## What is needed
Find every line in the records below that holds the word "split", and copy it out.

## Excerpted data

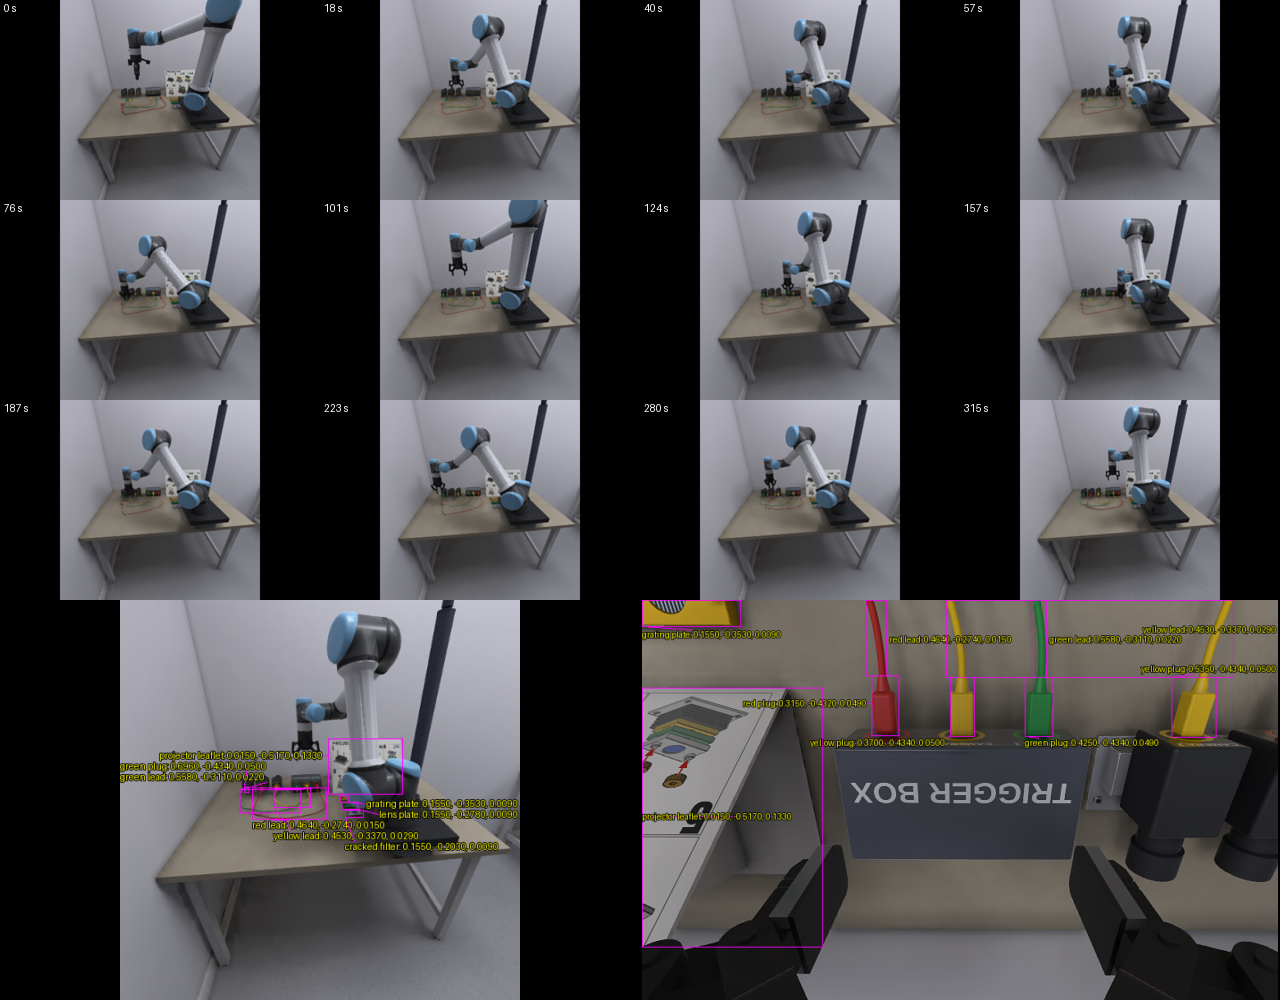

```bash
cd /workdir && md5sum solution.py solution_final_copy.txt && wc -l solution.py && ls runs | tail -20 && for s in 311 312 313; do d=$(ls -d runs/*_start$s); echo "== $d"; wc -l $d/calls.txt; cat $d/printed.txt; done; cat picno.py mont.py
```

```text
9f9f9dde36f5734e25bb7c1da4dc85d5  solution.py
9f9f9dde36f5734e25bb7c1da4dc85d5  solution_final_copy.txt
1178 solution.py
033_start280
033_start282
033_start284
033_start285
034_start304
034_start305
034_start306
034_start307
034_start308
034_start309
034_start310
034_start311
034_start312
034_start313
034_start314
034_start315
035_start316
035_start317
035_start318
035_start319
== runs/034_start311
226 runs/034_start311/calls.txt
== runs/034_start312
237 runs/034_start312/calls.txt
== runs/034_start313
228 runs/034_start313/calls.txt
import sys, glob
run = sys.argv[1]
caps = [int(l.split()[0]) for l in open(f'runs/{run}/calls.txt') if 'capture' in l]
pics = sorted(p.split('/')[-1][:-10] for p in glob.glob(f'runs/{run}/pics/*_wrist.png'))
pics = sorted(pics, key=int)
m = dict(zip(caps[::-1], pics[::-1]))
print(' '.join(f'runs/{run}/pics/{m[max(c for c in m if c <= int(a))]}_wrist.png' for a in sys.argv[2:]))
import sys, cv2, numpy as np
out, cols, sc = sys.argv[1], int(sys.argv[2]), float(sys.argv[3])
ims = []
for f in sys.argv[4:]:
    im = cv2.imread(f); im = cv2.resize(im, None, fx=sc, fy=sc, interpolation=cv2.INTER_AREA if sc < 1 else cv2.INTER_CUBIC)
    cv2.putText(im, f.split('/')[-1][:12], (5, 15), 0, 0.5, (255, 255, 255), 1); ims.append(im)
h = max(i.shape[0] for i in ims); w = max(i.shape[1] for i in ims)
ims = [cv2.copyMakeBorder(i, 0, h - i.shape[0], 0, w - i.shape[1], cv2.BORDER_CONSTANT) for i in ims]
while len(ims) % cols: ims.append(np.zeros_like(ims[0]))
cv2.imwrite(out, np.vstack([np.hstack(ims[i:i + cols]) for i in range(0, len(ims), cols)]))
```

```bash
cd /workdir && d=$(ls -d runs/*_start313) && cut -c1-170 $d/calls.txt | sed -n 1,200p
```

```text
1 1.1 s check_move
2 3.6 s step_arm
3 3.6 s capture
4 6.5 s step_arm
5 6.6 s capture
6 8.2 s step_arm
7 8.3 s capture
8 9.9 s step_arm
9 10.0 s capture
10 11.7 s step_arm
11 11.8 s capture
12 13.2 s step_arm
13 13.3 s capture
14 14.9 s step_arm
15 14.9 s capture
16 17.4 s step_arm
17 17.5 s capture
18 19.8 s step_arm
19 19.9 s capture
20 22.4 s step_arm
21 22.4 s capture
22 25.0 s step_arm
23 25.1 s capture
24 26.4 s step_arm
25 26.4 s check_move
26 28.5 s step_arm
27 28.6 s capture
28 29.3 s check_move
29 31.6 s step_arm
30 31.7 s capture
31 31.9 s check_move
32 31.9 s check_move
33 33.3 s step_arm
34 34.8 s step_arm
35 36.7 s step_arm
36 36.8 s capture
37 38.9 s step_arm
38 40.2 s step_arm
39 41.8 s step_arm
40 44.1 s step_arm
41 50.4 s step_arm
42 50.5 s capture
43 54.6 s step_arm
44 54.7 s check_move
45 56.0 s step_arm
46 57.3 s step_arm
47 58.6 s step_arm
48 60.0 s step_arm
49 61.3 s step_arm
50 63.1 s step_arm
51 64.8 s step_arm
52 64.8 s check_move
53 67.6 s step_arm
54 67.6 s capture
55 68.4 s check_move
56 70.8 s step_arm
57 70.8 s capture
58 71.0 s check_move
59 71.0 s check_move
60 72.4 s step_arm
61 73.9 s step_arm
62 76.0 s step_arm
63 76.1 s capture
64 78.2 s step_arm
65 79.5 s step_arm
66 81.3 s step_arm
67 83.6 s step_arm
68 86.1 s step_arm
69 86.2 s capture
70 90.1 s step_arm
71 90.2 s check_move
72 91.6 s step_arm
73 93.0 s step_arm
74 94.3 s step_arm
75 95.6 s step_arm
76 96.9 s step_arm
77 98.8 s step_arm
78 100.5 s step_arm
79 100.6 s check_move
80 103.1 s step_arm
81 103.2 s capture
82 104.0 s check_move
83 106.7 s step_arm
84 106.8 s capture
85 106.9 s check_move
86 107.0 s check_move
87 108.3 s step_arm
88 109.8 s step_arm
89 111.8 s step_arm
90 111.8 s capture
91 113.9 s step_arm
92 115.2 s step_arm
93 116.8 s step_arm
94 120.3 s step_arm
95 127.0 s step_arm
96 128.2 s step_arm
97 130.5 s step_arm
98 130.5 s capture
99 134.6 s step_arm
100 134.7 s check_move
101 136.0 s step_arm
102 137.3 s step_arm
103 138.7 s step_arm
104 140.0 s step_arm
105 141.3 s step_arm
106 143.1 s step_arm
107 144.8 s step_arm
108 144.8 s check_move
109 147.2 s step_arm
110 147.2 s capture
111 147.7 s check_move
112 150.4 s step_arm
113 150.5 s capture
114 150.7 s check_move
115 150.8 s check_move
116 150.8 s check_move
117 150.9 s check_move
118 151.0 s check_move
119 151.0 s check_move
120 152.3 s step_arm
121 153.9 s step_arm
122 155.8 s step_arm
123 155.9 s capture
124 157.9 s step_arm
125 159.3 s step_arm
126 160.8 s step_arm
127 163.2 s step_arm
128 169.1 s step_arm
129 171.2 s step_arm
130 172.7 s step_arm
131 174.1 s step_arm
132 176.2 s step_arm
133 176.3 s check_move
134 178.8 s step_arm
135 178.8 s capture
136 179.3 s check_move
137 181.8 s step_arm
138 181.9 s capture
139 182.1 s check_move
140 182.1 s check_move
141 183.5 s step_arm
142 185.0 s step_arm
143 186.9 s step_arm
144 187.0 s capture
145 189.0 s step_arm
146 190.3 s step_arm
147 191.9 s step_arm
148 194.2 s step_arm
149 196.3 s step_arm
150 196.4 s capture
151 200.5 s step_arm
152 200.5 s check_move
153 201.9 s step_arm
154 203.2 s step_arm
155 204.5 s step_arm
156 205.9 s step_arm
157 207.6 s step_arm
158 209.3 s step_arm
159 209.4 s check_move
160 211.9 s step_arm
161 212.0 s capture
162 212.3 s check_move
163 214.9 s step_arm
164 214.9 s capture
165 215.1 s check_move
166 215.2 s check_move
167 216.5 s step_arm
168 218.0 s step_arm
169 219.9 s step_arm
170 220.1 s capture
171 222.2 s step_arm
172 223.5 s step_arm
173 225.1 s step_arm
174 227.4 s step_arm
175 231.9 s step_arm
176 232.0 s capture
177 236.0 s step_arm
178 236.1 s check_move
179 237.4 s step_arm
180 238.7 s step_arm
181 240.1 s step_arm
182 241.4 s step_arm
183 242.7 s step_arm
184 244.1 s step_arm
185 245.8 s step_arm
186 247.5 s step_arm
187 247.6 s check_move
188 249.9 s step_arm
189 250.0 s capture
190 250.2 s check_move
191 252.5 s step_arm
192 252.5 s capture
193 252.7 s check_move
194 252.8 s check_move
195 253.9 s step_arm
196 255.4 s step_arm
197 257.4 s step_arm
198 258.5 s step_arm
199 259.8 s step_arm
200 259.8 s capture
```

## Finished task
caps = [int(l.split()[0]) for l in open(f'runs/{run}/calls.txt') if 'capture' in l]
pics = sorted(p.split('/')[-1][:-10] for p in glob.glob(f'runs/{run}/pics/*_wrist.png'))
    cv2.putText(im, f.split('/')[-1][:12], (5, 15), 0, 0.5, (255, 255, 255), 1); ims.append(im)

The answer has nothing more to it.